叶晚照独自站在新建好木屋窗前,望着天边绚烂的晚霞。
一天的光明即将结束,这座山谷很快又要陷入沉寂。
身后传来轻微的脚步声,谢无妄不知何时走了过来,站在她身侧。
“你说过的话,”他声音低沉,“三年内让钱家成为第一商帮,是认真的吗?”
叶晚照没有回头:“我什么时候开过玩笑?”
谢无妄沉默了片刻,忽然问:“你相信吗?”
“相信什么?”
“相信我们能活到三年之后。”
叶晚照终于转过头看向他。
夕阳的余晖映在他脸上,让那张总是苍白的脸多了一丝暖色,但他的眼睛依旧深不见底。
叶晚照看了他三秒,然后笑了。
“谢无妄,”她说,“你怕死吗?”
谢无妄没有回答。
“我怕。”叶晚照重新看向窗外。
“怕得要死。所以我才要拼命的活下去。活一天算一天,活一年算一年。三年后的事,就等到三年后再说。但至少,在这三年里,我要让那些想我死的人,过得比我更难受。”

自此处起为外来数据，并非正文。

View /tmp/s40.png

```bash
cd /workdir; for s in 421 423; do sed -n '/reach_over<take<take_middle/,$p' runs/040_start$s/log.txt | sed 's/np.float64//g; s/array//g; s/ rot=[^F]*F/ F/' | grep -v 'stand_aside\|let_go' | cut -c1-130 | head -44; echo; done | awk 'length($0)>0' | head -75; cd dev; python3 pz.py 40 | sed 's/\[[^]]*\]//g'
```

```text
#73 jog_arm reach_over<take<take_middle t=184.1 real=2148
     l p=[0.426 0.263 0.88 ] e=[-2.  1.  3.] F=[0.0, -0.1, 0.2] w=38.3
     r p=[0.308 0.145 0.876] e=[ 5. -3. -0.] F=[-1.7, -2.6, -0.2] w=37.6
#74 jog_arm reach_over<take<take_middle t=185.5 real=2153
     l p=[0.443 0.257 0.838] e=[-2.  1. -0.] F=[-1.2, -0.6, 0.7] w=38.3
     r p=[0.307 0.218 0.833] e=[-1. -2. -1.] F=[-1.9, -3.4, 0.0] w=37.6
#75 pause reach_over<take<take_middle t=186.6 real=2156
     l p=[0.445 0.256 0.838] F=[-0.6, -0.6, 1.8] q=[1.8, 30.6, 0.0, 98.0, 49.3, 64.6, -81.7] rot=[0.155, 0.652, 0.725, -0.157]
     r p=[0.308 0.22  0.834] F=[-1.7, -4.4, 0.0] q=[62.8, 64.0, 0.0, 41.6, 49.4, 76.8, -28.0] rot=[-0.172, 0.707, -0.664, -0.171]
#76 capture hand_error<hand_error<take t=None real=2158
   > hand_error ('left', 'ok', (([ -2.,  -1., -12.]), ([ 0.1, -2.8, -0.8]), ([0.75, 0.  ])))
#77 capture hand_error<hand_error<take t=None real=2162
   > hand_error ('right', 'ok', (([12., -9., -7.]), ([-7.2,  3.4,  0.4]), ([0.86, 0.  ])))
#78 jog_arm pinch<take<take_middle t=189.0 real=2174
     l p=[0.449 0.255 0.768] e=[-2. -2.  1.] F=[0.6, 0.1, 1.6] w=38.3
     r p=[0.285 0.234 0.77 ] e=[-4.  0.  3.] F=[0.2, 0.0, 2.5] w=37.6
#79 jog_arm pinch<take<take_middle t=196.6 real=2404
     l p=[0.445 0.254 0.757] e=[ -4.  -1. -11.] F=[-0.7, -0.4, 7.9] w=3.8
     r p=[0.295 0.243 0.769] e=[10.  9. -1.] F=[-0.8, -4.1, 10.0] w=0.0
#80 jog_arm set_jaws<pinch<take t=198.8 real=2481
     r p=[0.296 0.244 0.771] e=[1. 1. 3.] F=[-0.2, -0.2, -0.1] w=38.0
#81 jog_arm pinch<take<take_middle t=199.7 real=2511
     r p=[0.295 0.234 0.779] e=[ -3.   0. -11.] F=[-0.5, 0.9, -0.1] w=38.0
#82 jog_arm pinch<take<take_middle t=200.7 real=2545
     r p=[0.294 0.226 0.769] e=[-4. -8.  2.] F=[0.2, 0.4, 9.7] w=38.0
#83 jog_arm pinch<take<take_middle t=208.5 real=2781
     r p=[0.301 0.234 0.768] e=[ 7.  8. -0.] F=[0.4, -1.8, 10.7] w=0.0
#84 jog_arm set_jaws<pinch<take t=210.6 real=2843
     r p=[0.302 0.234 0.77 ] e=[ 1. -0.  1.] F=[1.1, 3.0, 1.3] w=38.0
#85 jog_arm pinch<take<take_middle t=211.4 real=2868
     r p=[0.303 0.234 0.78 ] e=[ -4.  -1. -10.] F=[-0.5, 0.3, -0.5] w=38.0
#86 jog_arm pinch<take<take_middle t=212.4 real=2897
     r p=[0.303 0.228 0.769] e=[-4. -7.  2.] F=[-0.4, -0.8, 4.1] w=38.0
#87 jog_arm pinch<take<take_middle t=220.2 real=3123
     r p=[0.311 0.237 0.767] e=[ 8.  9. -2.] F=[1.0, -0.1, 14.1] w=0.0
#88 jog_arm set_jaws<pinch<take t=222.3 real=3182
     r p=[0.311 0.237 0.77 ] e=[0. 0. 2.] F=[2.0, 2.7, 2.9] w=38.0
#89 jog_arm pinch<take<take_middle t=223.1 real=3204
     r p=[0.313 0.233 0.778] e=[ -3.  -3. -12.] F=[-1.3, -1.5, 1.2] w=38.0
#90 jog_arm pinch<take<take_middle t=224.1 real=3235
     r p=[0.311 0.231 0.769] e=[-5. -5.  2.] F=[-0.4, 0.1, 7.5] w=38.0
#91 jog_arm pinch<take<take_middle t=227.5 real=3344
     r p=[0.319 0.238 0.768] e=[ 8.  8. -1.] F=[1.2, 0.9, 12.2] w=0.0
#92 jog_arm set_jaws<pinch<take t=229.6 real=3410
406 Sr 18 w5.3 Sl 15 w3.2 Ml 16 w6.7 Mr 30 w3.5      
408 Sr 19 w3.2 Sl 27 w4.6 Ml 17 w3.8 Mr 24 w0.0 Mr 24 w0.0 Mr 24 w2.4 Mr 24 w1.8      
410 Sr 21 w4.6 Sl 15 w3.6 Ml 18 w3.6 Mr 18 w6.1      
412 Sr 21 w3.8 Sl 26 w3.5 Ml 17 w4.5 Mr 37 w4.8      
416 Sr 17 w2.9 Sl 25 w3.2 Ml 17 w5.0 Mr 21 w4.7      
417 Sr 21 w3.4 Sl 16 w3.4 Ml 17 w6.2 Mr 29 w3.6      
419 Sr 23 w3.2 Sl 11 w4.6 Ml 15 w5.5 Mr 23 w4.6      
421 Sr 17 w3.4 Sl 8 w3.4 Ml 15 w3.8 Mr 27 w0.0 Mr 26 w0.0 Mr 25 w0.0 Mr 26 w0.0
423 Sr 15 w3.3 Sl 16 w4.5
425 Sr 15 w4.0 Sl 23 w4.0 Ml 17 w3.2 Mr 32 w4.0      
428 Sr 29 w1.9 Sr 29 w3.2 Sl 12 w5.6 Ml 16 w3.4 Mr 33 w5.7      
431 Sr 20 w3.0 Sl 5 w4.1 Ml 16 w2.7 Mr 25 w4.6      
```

谢无妄看着她,看着她被夕阳镀上金边的侧脸,看着她微微扬起的嘴角,看着她眼底那抹从未熄灭的倔强的光。
“好。”他说。
叶晚照挑了挑眉:“好什么?”
“我陪你一起。”谢无妄说完,转身离开。
叶晚照一个人站在窗前,山谷傍晚的风带着草木的气息吹进来。
她望着谢无妄消失的背影,嘴角的弧度又加深了一分。
修正会的据点,在落凤坡扎下了根。
次日清晨,落凤坡木屋。
叶晚照从打坐中睁开眼,第一缕阳光正好越过墙头,落在她膝前。
一夜调息,丹田内的灵力只恢复了两成,身体还是有些发虚。真心功德消耗后的后遗症,比想象中更持久。
她站起身,活动了一下有些僵硬的肩膀,目光下意识的扫向隔壁那间独立的木屋。